Two girls, aged 10 and 14, and a 51-year-old grandmother, died in the flames. The Federal Prosecutor's Office said that the charges against Lars C, an apprentice who lives in Molln, were based on the statement of a witness at the scene of the crime, confirmed by subsequent inquiries. The charges include triple murder, attempted murder and arson.
Lars C has been a member, since the beginning of September at the latest, of a neo-Nazi group led by a 25-year-old man who was arrested last week, along with nine others, on suspicion of having carried out several earlier fire-bombings against asylum-seekers' hostels in northern Germany.
According to the prosecutor's office, Lars C had already participated on 5 September, along with 30 masked comrades armed with clubs and petrol bombs, in an attack on a hostel in Pritzier, in eastern Germany. In all, 11 members of the group that had been on the rampage in the north of the country are now under arrest. The group is said to be an extreme-right terrorist organisation dedicated to acts of violence against foreigners.
The killing of the three Turks provoked a storm of outrage both in Germany and abroad, and impelled the government in Bonn to adopt a tougher line against extreme-right activities. The reaction in Israel has been particularly harsh, with the government in Jerusalem expressing its deepest concern at the recrudescence of 'racism, neo-Nazism and anti-Semitism in Germany'.

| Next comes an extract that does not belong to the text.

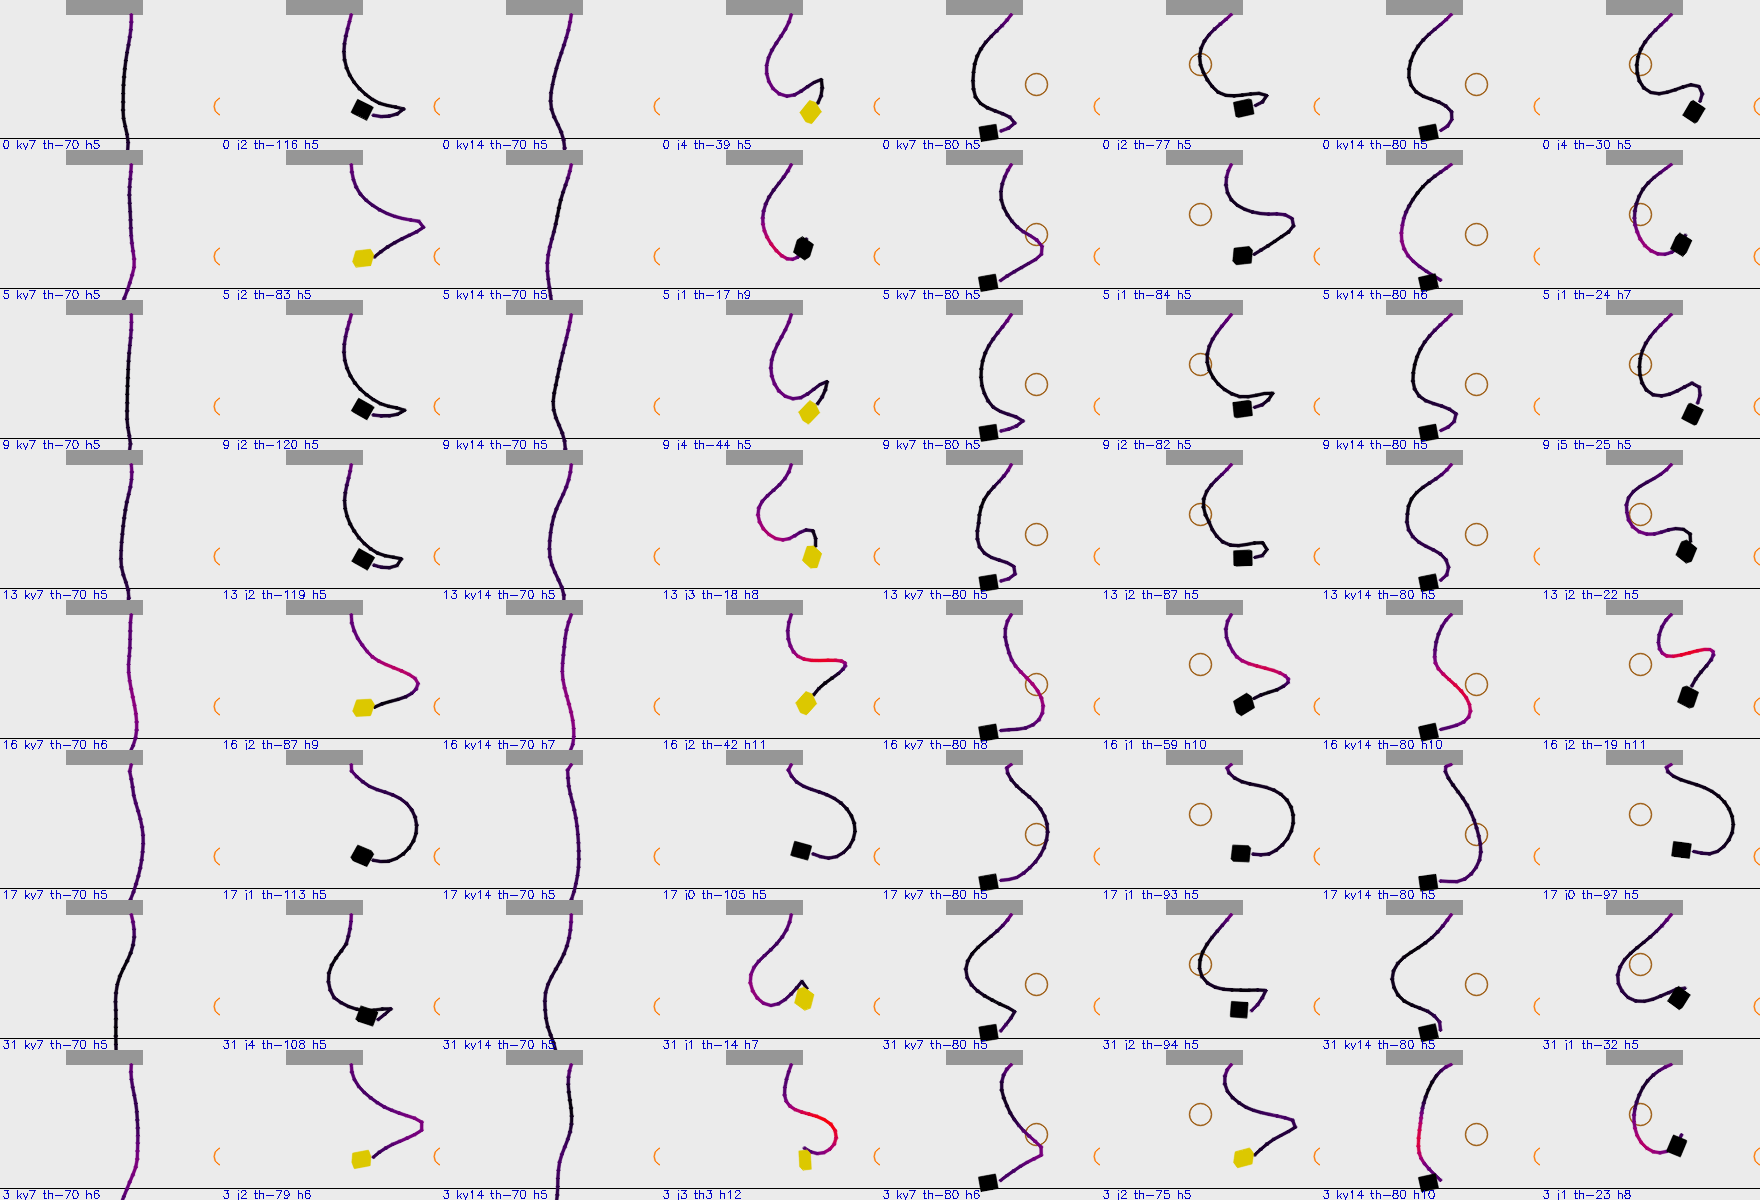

In a response to such statements, the Bonn government said yesterday that 'with all due respect for Israeli concern about neo-Nazi activities in Germany, the government states with all necessary firmness that these are the excesses of isolated groups, which will be pursued with all the toughness of the law'. The Bonn government gave an assurance that 'the authorities are making every effort to solve these problems of internal security'.
The leader of the Jewish community in Germany, Ignatz Bubis, warned yesterday against the risk of people becoming complacent because of the daily reports of extreme-right outrages. Noting that 16 people had died already this year as a result of right-wing violence, Mr Bubis said in a speech at the memorial of the Bergen-Belsen concentration camp, that 'we simply cannot behave as if such a situation were normal'.
The violence against foreigners continued over the weekend, despite the new, tough approach adopted by the authorities. Two more asylum-seekers' hostels were fire-bombed, as was a house belonging to Turks, on Sunday night.
According to the head of the Centre for Turkish Studies in Essen, Professor Faruk Sen, Turks living in the Ruhr industrial heartland are beginning to arm themselves and form self-defence groups out of fear of escalating racist violence.